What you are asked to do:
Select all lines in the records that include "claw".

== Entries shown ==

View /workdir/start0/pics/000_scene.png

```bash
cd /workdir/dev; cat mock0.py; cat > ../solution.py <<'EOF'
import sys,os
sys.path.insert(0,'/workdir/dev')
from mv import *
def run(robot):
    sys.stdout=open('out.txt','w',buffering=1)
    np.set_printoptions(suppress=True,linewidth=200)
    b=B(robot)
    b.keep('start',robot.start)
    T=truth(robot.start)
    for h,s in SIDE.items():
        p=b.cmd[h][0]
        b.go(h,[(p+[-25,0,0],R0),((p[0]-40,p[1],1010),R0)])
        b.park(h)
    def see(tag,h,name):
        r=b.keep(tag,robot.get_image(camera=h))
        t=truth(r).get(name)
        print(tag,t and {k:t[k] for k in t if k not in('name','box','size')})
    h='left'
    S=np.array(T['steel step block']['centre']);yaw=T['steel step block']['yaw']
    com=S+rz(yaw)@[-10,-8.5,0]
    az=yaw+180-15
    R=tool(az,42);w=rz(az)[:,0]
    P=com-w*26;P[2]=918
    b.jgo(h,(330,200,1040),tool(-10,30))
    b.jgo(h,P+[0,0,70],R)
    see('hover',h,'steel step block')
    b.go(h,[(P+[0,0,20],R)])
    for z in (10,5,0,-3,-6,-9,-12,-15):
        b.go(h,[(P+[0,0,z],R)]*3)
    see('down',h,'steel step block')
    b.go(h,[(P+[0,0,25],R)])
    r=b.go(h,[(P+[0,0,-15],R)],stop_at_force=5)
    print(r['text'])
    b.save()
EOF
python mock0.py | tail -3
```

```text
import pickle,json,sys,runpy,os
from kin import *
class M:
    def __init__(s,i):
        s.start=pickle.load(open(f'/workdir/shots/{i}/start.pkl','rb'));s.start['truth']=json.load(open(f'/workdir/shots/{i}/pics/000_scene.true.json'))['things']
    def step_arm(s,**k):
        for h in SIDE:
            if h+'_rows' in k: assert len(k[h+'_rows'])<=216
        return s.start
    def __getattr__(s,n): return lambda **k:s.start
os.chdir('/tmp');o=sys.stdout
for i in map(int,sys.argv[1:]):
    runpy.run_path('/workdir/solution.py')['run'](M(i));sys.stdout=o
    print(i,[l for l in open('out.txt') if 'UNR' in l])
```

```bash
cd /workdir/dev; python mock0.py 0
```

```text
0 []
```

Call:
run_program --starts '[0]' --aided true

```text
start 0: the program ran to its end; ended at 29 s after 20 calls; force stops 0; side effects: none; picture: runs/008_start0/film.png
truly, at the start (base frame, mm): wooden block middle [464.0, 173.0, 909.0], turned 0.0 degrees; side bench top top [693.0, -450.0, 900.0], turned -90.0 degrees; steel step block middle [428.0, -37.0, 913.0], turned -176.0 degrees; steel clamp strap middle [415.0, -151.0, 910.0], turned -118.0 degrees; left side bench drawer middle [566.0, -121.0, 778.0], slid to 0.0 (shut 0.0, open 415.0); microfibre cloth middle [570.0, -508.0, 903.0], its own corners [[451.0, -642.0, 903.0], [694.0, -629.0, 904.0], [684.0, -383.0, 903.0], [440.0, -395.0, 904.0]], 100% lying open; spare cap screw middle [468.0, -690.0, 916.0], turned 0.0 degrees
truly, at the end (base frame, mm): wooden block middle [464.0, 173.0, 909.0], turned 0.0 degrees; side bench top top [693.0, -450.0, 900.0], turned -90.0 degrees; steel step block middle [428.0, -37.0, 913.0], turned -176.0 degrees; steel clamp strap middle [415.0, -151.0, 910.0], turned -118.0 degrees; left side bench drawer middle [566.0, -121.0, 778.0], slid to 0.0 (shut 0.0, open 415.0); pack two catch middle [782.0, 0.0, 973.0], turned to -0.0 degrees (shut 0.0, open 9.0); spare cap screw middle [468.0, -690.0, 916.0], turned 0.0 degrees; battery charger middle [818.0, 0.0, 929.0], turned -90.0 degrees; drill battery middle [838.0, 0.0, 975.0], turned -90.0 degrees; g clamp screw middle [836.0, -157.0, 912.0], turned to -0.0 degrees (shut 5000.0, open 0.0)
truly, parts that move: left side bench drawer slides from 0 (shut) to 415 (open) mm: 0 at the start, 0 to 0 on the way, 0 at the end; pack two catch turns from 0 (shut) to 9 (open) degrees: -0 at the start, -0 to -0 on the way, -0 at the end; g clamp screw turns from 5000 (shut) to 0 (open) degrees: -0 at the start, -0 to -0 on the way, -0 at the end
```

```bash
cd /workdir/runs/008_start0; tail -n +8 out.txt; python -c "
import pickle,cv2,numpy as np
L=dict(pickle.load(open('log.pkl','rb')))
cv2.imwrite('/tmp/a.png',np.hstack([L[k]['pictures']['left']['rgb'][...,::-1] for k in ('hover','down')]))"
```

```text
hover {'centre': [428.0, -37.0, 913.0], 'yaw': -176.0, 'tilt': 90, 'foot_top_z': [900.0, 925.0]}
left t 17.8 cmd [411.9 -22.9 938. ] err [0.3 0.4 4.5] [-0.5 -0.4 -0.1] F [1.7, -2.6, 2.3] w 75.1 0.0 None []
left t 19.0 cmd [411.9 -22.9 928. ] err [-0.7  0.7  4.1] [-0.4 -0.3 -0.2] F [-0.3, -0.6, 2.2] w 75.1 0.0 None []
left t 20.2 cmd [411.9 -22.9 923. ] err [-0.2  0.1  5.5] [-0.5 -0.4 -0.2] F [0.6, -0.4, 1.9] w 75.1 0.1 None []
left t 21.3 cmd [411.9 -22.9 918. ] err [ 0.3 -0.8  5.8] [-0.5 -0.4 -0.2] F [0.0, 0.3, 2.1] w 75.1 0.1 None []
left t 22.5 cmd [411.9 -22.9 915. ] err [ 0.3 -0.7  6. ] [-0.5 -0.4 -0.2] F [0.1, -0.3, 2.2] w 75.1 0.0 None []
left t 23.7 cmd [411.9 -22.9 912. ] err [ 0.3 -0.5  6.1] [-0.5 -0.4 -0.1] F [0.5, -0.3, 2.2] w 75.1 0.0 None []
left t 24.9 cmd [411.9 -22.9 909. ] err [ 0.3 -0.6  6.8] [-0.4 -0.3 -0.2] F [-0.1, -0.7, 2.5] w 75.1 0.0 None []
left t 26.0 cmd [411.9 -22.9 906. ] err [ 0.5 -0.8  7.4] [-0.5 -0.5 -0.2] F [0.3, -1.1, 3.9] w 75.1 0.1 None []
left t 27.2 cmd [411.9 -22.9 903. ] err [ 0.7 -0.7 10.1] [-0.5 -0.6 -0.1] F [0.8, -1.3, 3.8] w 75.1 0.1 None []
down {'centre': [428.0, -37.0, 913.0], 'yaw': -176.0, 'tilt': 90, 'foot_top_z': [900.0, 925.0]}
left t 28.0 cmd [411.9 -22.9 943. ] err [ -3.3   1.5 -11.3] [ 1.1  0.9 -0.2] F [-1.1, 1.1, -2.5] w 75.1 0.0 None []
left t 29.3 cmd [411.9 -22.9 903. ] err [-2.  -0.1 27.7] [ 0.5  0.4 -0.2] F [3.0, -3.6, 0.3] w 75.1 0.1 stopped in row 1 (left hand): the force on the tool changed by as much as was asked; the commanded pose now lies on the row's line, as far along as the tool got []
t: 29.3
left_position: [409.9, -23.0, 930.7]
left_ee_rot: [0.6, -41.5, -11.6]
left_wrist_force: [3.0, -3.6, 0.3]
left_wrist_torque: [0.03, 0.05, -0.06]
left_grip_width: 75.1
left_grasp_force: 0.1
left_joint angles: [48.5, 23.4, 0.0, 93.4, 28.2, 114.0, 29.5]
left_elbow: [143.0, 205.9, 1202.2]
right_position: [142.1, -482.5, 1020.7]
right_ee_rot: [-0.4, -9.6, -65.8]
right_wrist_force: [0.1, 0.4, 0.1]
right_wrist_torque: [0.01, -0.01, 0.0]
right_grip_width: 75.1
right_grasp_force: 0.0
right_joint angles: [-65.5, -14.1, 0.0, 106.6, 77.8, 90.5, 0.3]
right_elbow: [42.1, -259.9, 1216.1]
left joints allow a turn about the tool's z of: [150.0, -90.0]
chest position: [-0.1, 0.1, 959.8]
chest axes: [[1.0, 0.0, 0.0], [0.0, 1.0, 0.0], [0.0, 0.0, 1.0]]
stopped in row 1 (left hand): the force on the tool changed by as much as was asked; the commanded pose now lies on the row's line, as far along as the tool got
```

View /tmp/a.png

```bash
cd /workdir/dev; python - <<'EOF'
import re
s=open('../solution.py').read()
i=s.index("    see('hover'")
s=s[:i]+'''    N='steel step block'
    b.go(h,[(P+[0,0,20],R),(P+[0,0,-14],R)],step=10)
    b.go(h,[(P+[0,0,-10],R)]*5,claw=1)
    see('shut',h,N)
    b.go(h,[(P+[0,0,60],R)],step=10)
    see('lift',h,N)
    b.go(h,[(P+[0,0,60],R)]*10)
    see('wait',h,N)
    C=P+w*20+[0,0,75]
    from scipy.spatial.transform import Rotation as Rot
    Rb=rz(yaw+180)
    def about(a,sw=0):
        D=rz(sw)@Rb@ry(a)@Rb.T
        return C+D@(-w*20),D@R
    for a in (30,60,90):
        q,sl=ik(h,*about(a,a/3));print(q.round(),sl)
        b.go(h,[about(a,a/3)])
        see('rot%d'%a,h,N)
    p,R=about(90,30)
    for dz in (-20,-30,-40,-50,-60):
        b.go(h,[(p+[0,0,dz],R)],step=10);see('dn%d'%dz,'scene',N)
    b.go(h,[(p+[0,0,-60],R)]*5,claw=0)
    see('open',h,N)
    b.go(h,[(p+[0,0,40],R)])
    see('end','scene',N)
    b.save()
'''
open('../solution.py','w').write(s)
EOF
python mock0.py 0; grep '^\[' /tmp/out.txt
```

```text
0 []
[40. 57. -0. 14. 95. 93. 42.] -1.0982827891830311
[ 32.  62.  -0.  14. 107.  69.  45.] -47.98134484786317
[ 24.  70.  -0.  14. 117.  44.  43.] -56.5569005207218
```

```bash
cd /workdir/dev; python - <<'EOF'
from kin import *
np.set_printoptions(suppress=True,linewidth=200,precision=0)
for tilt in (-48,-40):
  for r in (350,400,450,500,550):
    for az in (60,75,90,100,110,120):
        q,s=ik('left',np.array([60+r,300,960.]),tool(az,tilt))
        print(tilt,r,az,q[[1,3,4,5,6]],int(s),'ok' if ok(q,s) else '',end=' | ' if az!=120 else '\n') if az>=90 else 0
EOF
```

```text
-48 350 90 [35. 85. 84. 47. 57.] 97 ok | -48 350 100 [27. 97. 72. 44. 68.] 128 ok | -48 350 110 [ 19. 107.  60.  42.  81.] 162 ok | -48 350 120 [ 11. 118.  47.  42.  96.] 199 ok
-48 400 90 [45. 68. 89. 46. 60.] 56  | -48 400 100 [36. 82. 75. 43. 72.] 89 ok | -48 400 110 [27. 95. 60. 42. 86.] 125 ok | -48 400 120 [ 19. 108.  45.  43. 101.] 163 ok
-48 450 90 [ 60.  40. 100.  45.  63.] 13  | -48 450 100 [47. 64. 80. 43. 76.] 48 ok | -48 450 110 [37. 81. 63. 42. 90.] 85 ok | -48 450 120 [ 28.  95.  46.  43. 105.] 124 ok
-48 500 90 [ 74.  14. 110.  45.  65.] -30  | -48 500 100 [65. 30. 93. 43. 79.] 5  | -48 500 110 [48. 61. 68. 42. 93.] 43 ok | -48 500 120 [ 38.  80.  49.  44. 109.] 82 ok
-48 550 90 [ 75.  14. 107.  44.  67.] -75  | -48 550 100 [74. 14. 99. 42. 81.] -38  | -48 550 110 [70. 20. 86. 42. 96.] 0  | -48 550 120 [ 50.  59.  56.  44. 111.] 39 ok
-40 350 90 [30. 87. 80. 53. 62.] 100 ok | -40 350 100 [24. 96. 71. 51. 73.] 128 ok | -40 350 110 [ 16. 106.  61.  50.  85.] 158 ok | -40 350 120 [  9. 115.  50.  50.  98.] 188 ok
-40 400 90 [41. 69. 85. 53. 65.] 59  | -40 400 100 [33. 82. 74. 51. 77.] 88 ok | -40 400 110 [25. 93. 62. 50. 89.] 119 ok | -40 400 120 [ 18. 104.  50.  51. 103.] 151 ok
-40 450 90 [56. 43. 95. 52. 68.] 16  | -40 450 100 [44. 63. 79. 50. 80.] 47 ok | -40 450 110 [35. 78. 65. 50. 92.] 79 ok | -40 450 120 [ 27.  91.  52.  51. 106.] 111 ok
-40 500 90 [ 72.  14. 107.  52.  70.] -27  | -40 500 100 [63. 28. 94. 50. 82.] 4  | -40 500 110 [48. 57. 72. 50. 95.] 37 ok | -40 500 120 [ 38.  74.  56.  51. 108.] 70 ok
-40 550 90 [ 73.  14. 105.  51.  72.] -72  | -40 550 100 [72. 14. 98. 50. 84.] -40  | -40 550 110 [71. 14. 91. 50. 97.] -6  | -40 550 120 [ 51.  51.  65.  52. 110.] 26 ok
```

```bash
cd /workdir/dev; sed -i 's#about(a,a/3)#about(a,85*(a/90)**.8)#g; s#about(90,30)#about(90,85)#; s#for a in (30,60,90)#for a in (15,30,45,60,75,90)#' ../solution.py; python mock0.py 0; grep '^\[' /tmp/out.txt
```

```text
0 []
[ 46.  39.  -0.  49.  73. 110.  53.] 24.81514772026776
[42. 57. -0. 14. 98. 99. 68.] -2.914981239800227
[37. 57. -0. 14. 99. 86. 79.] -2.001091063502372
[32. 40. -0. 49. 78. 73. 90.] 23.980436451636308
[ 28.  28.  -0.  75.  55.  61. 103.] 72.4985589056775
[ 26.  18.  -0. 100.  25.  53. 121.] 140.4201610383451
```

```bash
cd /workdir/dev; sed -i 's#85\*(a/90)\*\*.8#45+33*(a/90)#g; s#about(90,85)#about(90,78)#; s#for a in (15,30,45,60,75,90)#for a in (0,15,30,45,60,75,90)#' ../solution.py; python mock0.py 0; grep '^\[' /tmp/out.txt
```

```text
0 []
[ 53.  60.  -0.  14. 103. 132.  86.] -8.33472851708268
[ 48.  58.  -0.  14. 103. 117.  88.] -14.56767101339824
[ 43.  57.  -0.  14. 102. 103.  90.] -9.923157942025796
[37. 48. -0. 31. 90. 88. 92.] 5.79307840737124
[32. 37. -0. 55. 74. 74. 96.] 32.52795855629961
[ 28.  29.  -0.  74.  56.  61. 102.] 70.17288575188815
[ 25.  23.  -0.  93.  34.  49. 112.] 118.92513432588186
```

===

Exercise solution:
    b.go(h,[(P+[0,0,-10],R)]*5,claw=1)
    b.go(h,[(p+[0,0,-60],R)]*5,claw=0)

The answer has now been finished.